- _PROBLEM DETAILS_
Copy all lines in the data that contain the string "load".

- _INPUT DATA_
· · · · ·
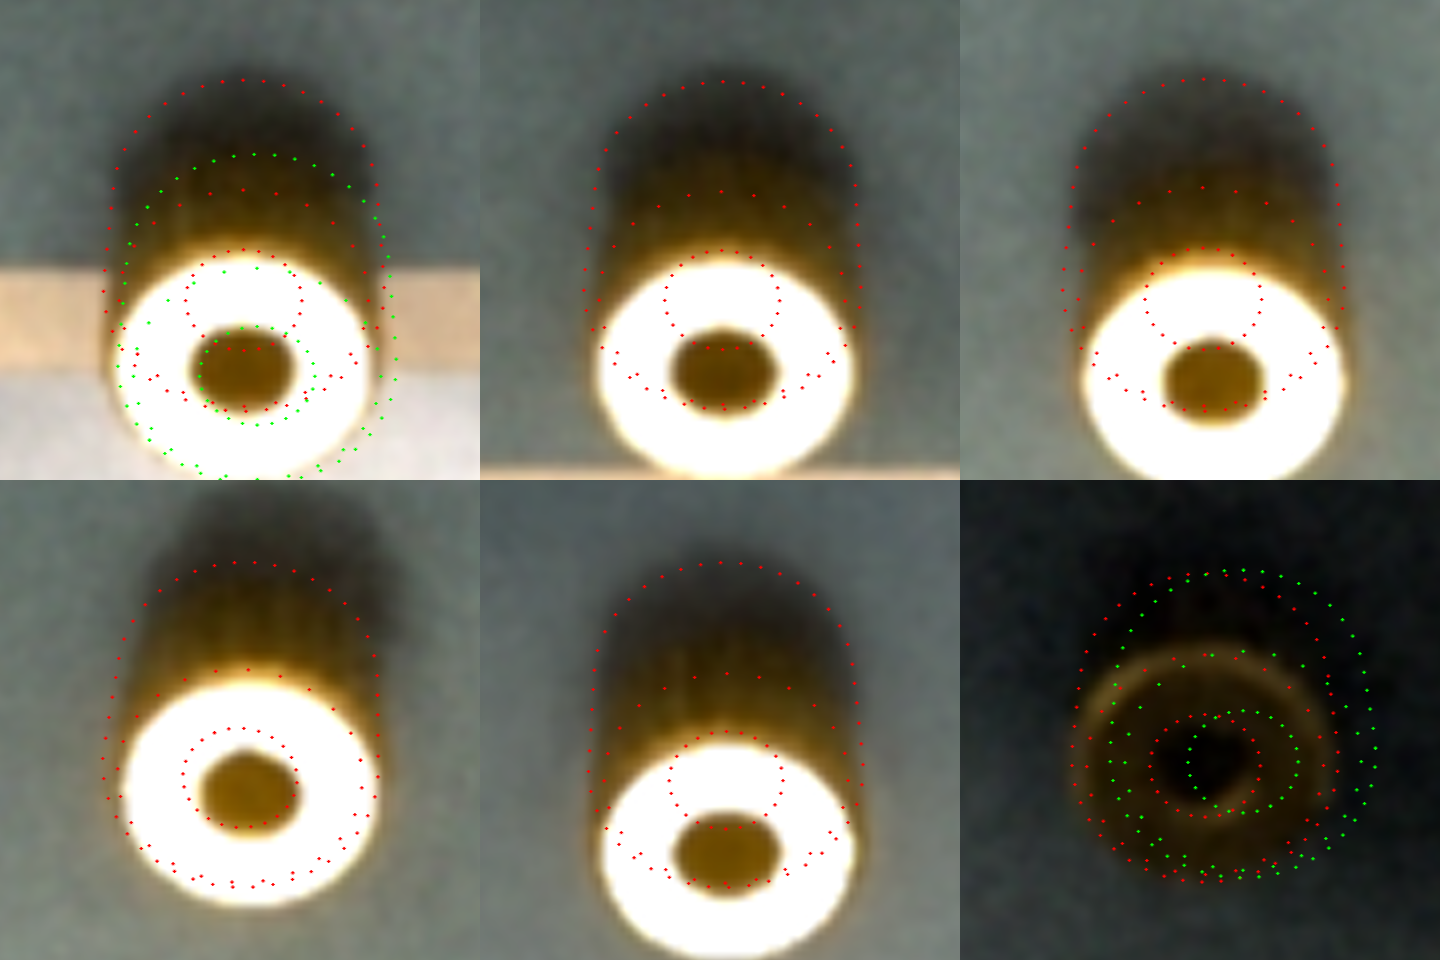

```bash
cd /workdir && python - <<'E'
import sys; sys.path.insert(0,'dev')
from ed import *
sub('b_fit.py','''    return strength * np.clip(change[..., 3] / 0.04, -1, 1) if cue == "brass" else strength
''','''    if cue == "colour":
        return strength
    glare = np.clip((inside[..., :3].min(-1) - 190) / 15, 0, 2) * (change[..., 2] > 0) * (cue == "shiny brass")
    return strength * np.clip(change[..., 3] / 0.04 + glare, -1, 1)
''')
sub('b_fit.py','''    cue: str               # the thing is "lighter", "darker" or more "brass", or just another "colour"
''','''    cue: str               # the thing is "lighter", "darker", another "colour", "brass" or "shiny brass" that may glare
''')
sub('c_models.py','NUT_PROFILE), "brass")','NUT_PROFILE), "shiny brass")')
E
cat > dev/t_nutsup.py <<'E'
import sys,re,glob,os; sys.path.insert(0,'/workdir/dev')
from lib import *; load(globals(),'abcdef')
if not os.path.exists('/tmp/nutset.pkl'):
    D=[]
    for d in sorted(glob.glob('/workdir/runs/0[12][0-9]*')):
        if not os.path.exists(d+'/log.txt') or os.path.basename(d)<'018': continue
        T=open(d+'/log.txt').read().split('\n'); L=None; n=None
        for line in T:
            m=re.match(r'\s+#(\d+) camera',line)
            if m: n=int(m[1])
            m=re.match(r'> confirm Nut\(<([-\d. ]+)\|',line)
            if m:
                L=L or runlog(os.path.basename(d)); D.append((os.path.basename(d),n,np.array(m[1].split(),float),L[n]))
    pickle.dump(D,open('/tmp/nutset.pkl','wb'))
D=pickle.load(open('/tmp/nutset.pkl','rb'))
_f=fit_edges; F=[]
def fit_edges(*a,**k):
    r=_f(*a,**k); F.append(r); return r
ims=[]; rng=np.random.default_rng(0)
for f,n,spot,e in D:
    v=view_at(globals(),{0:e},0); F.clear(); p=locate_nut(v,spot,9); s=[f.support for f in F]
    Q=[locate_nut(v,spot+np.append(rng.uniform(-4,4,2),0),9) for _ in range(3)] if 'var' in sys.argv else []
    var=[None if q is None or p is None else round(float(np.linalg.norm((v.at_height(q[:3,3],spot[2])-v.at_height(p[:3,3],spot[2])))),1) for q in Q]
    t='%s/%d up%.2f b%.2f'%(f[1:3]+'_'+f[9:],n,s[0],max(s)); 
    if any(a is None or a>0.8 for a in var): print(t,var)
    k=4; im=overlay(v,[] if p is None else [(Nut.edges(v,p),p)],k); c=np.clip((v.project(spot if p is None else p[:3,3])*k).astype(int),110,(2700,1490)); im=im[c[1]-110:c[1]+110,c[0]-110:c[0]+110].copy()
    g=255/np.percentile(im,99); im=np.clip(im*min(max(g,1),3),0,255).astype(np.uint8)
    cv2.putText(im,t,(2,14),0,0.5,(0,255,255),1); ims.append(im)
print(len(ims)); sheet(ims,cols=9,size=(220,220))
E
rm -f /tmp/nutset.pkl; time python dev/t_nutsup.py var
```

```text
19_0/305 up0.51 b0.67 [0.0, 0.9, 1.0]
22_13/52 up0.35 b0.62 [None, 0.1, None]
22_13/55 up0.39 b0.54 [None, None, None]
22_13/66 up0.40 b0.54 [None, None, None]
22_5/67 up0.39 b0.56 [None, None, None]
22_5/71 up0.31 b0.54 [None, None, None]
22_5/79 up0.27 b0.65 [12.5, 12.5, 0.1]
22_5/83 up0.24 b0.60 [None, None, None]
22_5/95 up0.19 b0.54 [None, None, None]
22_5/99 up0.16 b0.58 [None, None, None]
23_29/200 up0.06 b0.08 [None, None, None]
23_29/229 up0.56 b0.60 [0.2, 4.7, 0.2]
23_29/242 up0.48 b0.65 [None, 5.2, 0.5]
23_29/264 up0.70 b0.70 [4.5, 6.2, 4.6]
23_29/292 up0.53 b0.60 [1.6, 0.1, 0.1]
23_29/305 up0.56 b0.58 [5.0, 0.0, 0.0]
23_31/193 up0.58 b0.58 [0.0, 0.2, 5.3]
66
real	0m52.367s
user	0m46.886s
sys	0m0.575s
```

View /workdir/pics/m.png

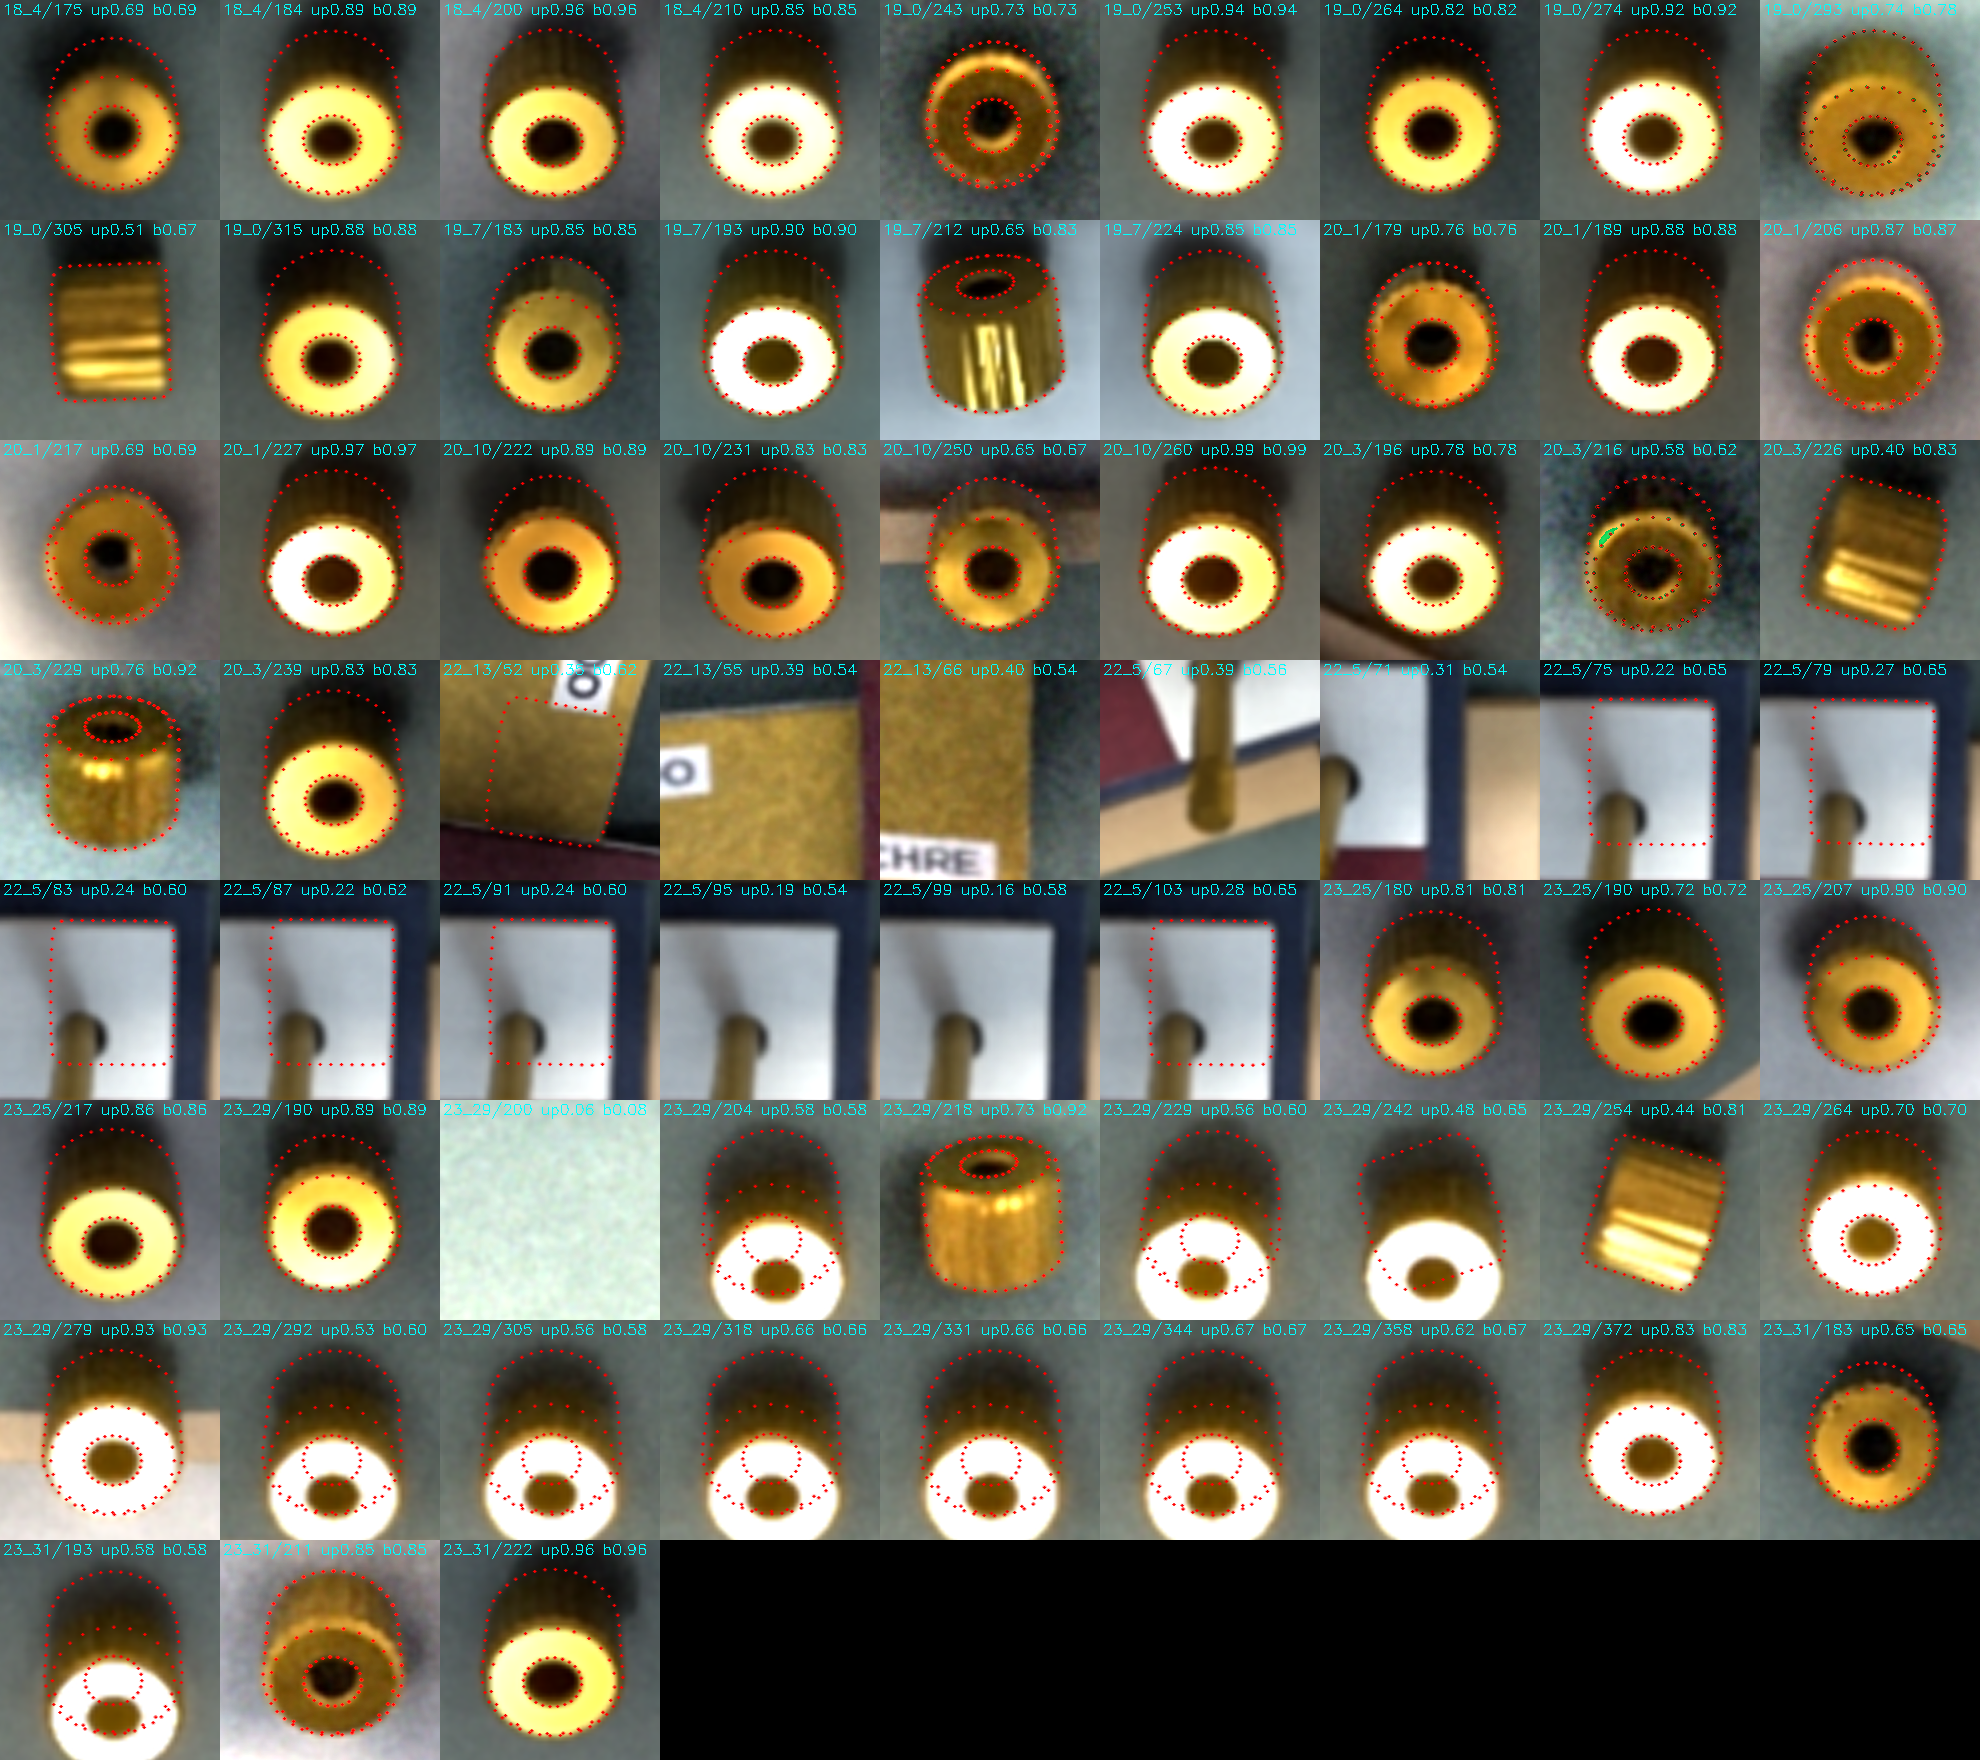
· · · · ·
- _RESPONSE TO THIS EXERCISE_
from lib import *; load(globals(),'abcdef')
D=pickle.load(open('/tmp/nutset.pkl','rb'))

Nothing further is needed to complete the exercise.